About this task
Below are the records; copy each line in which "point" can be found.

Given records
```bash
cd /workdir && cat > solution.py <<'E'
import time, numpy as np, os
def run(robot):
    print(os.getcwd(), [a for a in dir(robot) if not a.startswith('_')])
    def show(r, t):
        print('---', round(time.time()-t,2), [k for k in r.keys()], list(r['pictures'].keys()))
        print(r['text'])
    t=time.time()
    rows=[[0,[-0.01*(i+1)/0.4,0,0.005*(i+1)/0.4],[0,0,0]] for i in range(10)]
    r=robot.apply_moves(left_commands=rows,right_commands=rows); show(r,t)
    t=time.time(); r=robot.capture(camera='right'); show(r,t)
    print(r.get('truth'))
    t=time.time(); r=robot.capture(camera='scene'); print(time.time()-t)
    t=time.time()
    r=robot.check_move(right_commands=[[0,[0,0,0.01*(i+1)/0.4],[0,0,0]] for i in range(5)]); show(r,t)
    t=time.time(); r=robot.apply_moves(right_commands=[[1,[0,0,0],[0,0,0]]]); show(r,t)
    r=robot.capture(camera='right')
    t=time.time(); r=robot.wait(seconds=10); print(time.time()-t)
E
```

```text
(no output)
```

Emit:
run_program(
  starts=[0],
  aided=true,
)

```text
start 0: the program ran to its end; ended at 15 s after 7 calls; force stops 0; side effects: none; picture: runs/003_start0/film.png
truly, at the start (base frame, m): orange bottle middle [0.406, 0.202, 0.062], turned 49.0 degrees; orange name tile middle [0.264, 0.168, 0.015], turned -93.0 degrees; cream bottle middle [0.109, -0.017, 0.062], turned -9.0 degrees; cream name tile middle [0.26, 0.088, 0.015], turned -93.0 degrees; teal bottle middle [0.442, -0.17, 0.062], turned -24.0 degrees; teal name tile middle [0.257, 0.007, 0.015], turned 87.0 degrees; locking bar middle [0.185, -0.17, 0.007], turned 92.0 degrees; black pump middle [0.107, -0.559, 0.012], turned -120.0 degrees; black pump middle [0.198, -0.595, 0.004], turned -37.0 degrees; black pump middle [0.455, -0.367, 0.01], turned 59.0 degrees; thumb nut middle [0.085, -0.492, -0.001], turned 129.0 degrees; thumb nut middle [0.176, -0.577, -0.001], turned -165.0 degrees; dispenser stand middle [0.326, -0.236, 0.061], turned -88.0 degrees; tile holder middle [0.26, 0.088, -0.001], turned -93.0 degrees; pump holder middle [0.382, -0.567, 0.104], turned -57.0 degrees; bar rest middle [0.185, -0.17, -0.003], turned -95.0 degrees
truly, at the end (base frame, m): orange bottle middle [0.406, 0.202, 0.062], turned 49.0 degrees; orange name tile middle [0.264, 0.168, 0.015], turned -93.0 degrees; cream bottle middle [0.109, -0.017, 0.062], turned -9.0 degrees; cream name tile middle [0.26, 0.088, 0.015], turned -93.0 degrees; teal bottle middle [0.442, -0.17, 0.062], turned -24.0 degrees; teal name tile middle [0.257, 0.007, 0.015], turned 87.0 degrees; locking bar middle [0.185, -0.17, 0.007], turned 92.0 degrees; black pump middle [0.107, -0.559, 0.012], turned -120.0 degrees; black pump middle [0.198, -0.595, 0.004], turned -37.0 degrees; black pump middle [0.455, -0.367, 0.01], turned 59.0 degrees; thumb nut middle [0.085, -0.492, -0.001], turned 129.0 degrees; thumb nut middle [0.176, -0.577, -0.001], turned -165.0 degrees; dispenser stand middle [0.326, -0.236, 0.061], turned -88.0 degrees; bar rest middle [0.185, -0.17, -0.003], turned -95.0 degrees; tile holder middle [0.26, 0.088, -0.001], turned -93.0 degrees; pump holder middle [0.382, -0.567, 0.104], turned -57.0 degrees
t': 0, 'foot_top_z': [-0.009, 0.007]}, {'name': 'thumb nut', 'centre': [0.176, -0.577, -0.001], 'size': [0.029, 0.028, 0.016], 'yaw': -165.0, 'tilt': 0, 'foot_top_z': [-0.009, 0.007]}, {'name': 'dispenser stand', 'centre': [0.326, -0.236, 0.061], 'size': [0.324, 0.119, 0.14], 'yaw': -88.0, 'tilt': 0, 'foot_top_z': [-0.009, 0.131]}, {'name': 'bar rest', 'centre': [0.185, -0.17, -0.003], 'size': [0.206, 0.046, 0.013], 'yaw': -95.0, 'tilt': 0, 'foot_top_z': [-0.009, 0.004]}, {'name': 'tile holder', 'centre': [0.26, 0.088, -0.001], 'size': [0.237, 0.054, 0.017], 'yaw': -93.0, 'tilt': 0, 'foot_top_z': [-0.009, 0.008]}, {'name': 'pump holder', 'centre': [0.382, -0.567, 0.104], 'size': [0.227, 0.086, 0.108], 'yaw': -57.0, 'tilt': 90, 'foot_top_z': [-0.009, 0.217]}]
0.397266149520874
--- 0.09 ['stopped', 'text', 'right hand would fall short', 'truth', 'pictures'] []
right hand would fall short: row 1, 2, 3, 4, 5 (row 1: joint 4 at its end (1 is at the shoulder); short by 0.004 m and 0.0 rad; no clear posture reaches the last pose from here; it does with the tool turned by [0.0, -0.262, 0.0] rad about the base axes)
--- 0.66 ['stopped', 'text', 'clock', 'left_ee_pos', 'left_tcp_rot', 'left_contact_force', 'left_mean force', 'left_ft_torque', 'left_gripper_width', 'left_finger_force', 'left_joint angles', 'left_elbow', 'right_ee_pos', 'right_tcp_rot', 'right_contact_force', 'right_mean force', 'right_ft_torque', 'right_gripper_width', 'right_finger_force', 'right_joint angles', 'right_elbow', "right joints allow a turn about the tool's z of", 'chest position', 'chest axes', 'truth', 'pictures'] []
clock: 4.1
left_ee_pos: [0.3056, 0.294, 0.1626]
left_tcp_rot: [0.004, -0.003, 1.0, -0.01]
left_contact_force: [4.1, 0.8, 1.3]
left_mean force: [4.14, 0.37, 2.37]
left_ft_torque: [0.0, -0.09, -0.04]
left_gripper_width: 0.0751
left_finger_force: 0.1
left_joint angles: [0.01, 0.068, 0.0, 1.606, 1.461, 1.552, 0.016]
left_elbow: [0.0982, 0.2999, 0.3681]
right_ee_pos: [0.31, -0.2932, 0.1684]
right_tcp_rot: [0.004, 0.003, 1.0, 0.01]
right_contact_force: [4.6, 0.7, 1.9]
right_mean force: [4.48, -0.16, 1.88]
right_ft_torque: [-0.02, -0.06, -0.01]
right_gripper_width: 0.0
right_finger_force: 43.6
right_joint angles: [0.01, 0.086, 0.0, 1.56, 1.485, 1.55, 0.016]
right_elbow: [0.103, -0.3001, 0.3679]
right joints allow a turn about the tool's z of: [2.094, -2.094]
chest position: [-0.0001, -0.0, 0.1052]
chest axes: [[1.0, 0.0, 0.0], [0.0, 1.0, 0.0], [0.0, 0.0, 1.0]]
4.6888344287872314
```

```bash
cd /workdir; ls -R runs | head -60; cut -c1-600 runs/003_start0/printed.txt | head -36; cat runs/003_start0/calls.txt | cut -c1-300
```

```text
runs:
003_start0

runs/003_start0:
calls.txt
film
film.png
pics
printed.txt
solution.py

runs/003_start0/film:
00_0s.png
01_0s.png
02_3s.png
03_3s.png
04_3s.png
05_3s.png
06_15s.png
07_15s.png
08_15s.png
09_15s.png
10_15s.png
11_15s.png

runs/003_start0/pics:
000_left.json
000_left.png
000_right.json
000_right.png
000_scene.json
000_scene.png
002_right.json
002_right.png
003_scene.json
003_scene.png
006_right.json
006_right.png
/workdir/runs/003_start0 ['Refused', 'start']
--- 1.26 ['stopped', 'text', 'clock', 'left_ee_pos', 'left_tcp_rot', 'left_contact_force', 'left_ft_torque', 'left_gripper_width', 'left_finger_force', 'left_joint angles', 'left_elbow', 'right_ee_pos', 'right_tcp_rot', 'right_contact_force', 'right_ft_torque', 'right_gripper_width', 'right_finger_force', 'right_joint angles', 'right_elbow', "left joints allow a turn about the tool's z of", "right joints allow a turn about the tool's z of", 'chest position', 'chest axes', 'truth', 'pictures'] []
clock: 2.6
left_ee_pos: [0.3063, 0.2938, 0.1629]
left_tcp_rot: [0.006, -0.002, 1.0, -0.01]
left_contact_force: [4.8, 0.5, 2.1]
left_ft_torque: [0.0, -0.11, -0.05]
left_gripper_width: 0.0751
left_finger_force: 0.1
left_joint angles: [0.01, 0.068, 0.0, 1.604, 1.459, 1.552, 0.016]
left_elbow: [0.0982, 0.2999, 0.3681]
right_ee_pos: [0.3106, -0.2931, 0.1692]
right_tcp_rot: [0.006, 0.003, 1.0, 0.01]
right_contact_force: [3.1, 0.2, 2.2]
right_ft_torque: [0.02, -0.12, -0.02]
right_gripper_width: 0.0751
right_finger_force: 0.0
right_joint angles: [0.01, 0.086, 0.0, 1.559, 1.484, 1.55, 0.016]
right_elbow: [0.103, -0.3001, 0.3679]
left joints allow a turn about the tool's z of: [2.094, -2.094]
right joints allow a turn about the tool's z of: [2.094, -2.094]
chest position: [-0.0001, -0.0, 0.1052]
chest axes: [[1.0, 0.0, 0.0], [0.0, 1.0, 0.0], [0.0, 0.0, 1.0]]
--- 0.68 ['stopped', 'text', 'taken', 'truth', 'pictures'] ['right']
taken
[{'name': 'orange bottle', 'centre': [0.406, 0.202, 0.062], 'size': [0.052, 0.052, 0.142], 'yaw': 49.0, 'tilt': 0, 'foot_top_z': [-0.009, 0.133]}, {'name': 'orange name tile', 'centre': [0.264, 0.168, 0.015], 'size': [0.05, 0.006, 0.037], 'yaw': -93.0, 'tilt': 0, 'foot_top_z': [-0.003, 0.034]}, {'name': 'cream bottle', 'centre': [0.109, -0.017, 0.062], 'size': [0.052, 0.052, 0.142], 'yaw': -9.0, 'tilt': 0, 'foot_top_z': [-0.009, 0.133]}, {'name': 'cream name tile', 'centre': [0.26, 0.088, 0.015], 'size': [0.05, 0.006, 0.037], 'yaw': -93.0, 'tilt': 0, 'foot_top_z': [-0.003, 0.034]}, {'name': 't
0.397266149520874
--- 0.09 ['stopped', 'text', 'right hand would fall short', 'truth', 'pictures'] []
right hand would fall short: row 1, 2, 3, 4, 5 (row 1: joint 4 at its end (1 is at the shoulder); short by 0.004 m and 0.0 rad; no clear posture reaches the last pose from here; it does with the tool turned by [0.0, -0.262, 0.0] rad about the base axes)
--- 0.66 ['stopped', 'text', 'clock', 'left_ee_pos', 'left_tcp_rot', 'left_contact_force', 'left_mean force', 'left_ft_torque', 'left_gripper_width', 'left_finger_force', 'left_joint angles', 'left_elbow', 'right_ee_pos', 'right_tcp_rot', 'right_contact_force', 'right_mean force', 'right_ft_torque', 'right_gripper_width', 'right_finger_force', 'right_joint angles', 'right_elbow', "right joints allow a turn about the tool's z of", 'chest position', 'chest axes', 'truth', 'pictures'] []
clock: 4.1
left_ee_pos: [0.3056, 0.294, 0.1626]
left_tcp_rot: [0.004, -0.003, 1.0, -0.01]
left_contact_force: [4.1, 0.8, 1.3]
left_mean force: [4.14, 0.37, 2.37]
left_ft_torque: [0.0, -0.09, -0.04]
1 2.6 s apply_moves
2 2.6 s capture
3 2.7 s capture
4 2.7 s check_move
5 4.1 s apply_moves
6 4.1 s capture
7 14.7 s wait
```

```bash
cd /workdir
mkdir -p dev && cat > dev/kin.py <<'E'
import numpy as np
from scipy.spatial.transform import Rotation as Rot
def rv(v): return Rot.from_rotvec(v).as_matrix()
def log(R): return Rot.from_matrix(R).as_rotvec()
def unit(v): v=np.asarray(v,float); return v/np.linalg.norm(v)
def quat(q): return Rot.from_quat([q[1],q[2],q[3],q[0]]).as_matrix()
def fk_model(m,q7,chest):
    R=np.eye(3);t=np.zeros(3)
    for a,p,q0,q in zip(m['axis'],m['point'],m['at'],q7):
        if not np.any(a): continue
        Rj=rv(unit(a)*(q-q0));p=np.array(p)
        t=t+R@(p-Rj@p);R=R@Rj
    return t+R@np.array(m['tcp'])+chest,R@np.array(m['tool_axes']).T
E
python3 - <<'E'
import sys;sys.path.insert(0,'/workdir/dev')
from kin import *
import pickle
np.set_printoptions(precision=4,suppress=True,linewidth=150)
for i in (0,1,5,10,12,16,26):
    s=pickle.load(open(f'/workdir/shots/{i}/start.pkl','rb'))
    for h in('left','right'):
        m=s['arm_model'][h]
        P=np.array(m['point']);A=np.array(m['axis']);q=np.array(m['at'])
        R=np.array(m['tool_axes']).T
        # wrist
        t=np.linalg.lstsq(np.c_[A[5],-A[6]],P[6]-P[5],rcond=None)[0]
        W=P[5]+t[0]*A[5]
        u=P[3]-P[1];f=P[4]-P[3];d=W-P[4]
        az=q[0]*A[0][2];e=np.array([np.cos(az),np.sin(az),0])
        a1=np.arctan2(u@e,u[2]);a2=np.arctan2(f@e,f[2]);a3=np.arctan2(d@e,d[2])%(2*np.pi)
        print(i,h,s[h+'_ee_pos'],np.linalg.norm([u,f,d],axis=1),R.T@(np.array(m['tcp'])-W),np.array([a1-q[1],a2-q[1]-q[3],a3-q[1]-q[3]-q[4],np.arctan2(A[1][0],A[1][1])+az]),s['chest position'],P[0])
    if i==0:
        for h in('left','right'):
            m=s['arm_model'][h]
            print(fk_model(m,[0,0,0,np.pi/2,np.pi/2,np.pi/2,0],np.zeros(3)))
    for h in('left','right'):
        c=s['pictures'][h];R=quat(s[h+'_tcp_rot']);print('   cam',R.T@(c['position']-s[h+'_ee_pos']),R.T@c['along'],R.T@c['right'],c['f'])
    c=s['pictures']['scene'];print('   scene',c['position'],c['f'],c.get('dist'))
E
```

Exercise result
    for a,p,q0,q in zip(m['axis'],m['point'],m['at'],q7):
        P=np.array(m['point']);A=np.array(m['axis']);q=np.array(m['at'])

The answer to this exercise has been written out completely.